前々回の記事で、「ミャンマーは2024年に経済の限界を迎える」という趣旨の記事を書きました。現状、2024年8月1日時点で、一向に経済の好転材料が見つからない状態です。

売れば売るだけ赤字

前回紹介した通り、現在、国軍が生活用品の価格のコントロールに乗り出しています。

実際に、スーパー4社の価格決定権がある担当者4人各人が、(国軍が勝手にでっちあげた)罪に問われ、拘束されています。

結果として、例えば、大手のMarket Placeというスーパーに行ってみると、価格設定がおかしくなっています。

7月31日時点で、1ドル=5,300チャット=150円ですので、1000チャット=約30円です。

カールスバーグのビールは、2,250チャット=68円ぐらいになっています。

以前は、100円を少し下回るぐらいでした。ビールに限らず、スーパーのなかの大半の商品が安いです。例えばかっぱえびせんは2,000チャット=60円です。
タイからの輸入品なので、もっと高い価格設定が必要だと思います。

チャット安が進み過ぎているため、値上げをしたいのですが、国軍の統制のために自由に値決めができず、結果、赤字垂れ流しです。

利益を得られない価格で売り続けなければいけないのです、、、

以下は1ドルあたりのチャットレートの推移です。7月31日には1ドル=5,300チャットです。

日経新聞の記事引用

7月31日の日経新聞を引用します。
ミャンマーを支配する国軍は、戦闘能力もなければ、経済運営能力もなく、統治能力もなく、一切の能力がない様子が伝わってきます。

ミャンマー衝突激化、都市に迫る 国軍徴兵で死者も

ミャンマーで国軍と抵抗勢力の衝突が新たな局面に入った。国軍の重要都市の占拠や市民の徴兵など前例がない事態が相次ぎ、31日には2021年2月1日のクーデター時から続く非常事態宣言の半年延長が決まった。反国軍派も武力に傾倒する。避難民の急増や物価高で国の安定は一層遠のく。
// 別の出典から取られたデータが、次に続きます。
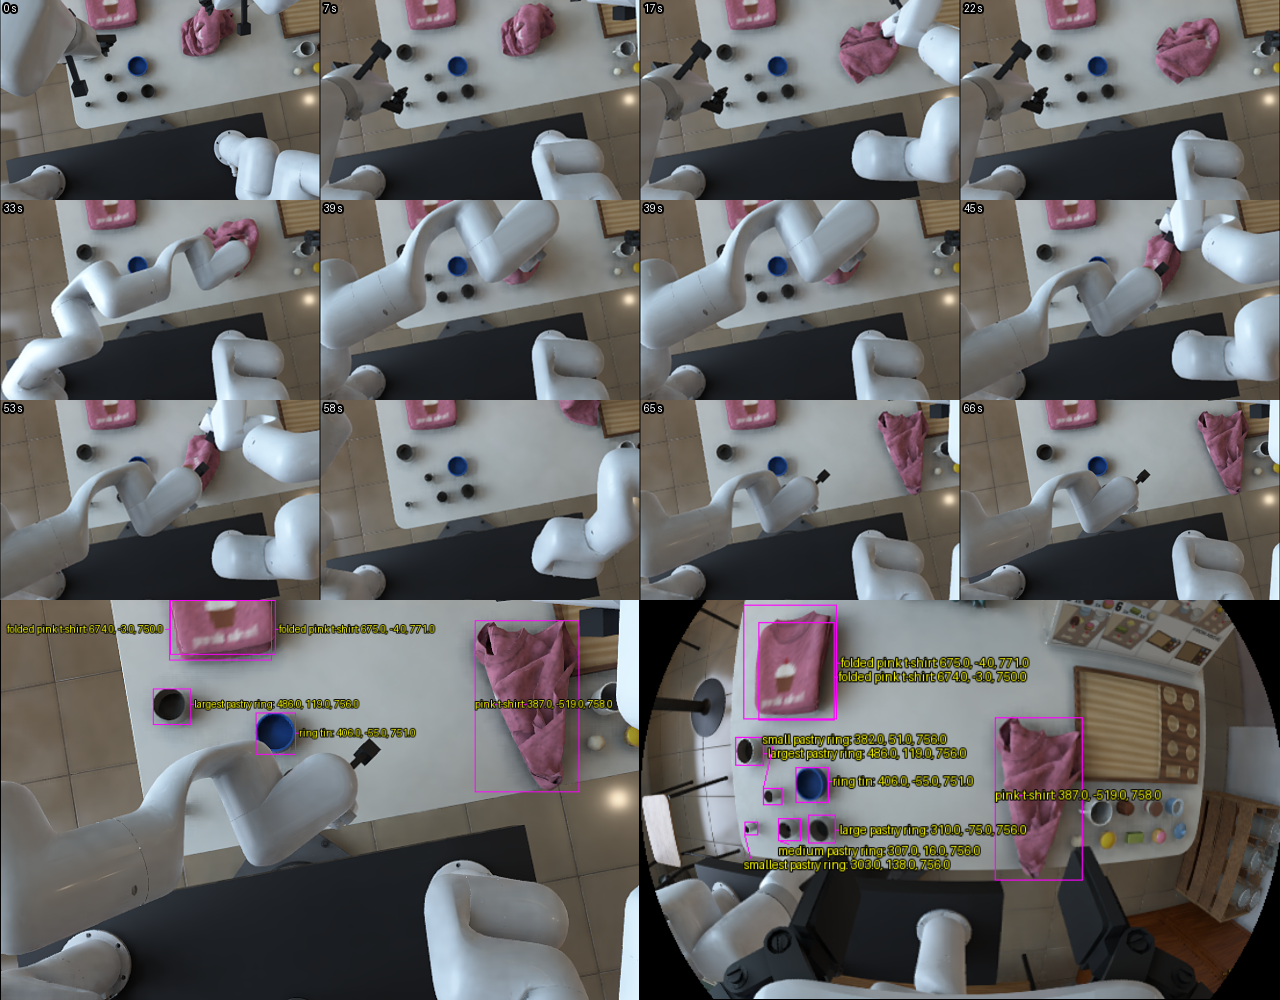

「占拠した」「いや事実でない」――。25日以降、少数民族武装勢力のミャンマー民族民主同盟軍(MNDAA)と国軍が北東部シャン州ラショーの国軍管区司令部を巡る情報戦で火花を散らした。

MNDAAは中国と接する同州を本拠とし、2023年10月の反国軍蜂起を呼びかけた3勢力の中核だ。ラショーは国軍の管区司令部がある国内14都市の一つという要衝で、MNDAAはその司令部を占拠したと主張している。国軍を排除した範囲は不明だが、ラショーには別の勢力も進駐した。司令部の町で国軍が実質的に敗走するのは初めてとされる。

3勢力の一角、タアン民族解放軍(TNLA)の進攻は中部マンダレー市街に迫る。24日にルビーの産地で知られるモゴクを制圧したと発表した。戦闘は観光客に人気の王宮から車で1時間ほどのマダヤでも激しい。

ミャンマーでは3年半前の21年2月1日、国軍がクーデターで全権を掌握した。国軍系政党が大敗した前年の総選挙で大規模な不正があったと主張して、新議会の招集日だった同日に国軍が非常事態を宣言した。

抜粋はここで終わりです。